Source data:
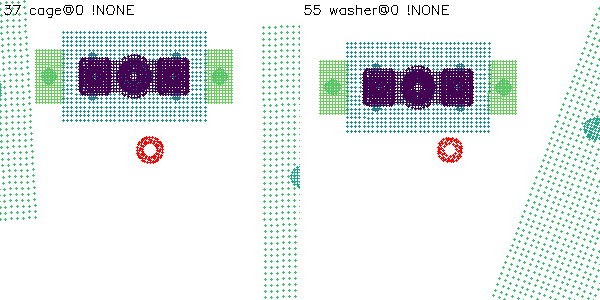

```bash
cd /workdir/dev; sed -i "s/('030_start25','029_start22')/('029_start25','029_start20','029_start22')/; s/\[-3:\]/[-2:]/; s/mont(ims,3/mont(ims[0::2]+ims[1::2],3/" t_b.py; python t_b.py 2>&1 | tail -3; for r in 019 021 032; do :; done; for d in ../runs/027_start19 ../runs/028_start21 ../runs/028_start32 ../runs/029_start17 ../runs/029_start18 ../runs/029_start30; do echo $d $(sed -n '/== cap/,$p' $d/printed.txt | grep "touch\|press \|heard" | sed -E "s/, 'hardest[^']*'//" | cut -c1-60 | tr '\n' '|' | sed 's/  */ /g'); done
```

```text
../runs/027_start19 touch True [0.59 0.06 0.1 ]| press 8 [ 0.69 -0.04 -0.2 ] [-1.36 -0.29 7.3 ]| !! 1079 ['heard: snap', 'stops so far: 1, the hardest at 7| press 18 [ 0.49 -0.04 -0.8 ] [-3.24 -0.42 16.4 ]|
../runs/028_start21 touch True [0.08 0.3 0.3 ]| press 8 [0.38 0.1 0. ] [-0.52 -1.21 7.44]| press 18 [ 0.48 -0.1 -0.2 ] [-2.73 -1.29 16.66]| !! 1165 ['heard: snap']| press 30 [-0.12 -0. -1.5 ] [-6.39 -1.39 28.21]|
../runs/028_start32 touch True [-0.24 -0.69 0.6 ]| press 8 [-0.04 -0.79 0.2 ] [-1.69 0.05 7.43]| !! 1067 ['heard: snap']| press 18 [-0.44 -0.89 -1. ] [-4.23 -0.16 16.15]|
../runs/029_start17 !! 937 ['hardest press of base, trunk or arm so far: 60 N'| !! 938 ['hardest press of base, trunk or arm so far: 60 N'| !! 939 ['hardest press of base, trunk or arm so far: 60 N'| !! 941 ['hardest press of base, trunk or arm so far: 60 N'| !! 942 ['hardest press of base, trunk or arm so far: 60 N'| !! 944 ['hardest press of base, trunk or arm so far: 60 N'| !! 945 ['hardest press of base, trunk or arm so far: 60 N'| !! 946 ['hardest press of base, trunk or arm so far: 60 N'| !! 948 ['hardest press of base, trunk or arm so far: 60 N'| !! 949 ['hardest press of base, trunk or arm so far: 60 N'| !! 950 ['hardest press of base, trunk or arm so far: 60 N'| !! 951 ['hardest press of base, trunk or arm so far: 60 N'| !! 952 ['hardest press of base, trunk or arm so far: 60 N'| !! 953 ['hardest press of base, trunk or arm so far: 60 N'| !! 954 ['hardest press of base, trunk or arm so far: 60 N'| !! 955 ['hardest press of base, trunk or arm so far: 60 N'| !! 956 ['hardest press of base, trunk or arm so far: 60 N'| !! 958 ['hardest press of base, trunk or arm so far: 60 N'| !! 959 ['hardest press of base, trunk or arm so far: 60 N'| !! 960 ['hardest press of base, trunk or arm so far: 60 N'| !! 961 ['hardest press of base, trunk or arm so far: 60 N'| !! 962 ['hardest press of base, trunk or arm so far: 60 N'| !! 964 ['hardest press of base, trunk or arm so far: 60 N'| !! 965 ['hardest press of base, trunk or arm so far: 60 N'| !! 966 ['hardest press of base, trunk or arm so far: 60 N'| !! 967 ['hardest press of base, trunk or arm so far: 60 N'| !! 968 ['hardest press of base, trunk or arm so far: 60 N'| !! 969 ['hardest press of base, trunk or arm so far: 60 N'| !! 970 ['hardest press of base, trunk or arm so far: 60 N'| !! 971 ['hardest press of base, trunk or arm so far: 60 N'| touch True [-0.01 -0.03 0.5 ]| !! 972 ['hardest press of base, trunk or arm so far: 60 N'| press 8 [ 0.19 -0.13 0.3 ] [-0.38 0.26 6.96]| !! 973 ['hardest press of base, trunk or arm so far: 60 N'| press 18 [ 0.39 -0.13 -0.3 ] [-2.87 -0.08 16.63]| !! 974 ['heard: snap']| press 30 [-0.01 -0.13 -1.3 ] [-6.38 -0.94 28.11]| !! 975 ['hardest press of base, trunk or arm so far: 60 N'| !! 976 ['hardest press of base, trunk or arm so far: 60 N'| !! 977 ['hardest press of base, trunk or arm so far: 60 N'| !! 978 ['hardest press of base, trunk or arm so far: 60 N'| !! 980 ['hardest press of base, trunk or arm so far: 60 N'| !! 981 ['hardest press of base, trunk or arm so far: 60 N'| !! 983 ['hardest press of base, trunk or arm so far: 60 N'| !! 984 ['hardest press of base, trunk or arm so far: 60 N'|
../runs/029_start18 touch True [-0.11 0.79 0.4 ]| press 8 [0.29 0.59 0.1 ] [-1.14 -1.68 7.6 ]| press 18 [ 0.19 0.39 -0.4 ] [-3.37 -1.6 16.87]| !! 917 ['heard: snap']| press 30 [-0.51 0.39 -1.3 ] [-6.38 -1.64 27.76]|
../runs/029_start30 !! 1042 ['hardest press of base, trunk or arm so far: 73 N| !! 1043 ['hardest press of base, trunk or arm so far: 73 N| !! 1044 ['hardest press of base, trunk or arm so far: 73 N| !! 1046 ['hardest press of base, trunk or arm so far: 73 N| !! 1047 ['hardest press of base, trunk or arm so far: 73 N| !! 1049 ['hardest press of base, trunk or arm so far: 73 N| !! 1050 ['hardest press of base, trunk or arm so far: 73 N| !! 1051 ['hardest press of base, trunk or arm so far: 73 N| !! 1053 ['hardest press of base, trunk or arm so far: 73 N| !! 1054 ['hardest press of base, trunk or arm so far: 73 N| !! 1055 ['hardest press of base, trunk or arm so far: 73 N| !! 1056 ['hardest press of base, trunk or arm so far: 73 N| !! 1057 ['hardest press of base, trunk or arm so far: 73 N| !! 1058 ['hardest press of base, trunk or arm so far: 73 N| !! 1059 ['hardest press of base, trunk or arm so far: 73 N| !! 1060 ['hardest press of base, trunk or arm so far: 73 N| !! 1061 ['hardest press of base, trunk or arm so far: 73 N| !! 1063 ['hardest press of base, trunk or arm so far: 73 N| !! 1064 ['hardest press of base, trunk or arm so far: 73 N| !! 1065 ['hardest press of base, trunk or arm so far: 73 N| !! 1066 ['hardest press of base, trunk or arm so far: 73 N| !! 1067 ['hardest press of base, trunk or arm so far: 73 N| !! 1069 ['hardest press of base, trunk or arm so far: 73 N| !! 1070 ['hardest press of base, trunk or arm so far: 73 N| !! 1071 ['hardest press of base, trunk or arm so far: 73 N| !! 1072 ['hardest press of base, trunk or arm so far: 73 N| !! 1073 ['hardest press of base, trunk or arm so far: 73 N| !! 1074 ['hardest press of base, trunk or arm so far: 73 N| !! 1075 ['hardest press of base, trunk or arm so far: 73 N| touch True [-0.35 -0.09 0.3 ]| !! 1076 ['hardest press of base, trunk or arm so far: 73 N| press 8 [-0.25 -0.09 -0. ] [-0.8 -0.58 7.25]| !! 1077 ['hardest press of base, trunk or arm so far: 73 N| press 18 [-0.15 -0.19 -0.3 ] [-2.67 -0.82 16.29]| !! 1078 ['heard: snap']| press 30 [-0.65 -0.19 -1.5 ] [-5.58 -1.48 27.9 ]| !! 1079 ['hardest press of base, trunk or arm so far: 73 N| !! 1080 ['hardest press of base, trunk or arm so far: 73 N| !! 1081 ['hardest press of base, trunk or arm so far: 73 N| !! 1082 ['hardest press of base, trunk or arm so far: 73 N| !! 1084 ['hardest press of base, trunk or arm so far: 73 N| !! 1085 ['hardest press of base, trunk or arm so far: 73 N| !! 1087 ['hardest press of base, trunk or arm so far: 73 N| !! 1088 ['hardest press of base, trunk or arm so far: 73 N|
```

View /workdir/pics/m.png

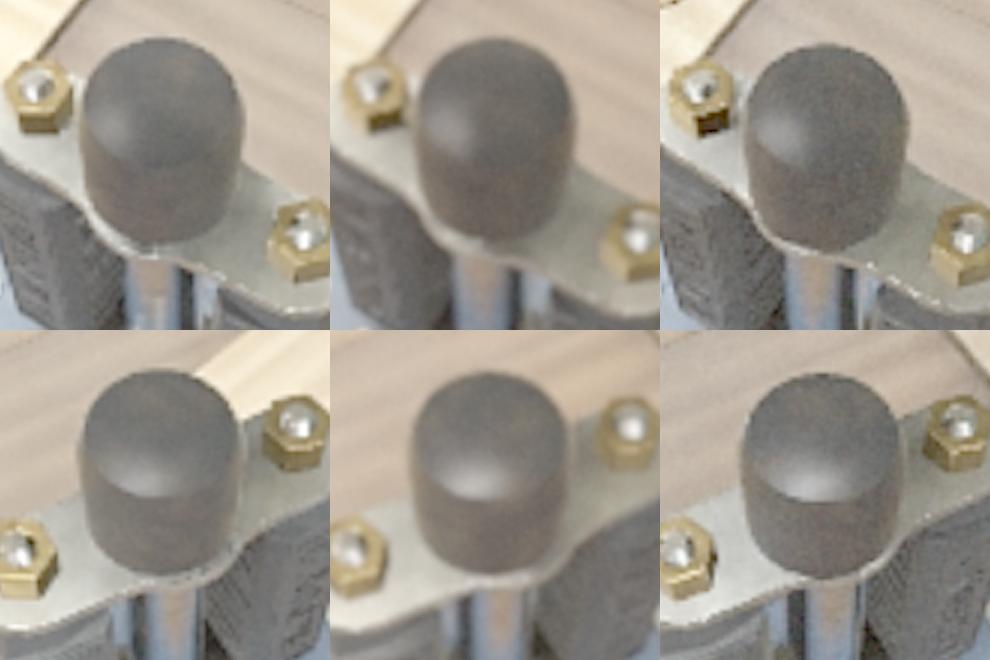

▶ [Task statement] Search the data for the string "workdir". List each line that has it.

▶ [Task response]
cd /workdir/dev; sed -i "s/('030_start25','029_start22')/('029_start25','029_start20','029_start22')/; s/\[-3:\]/[-2:]/; s/mont(ims,3/mont(ims[0::2]+ims[1::2],3/" t_b.py; python t_b.py 2>&1 | tail -3; for r in 019 021 032; do :; done; for d in ../runs/027_start19 ../runs/028_start21 ../runs/028_start32 ../runs/029_start17 ../runs/029_start18 ../runs/029_start30; do echo $d $(sed -n '/== cap/,$p' $d/printed.txt | grep "touch\|press \|heard" | sed -E "s/, 'hardest[^']*'//" | cut -c1-60 | tr '\n' '|' | sed 's/  */ /g'); done
View /workdir/pics/m.png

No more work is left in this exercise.